A central requirement is informed consent. Before enrolling, every participant (or their legal representative) must be told what the study involves, what risks exist, and that they can withdraw at any time without penalty. The IRB also conducts continuing review at least once a year for ongoing studies and must approve any changes to the research plan before those changes take effect. This system exists because participants are volunteering their time and, in many cases, their bodies. The review process ensures that the pursuit of knowledge doesn’t come at the cost of the people generating it.

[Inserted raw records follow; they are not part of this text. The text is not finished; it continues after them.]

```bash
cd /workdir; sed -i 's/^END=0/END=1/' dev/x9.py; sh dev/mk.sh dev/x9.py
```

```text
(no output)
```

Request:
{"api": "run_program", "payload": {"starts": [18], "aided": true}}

How to Gauge the Strength of a Study

Not all research carries equal weight. Scientists use a ranking system called the hierarchy of evidence to assess how much confidence a study’s design warrants. From strongest to weakest:

  • Level 1: Systematic reviews and meta-analyses
  • Level 2: Randomized controlled trials
  • Level 3: Cohort and case-control studies
  • Level 4: Case series and case reports
  • Level 5: Expert opinion and anecdotal evidence

One common metric you’ll encounter in study results is the p-value, which measures how likely the observed results would be if the treatment had no real effect. The conventional threshold is 0.05, meaning there’s a 5% (1 in 20) chance the results occurred by random chance alone. A p-value below 0.05 is traditionally called “statistically significant,” though researchers increasingly caution that this threshold is a guideline, not a guarantee. A statistically significant result isn’t automatically a meaningful one, and a result just above 0.05 isn’t automatically worthless. The p-value tells you about the data’s compatibility with the idea that nothing happened; it doesn’t tell you how large or important an effect is.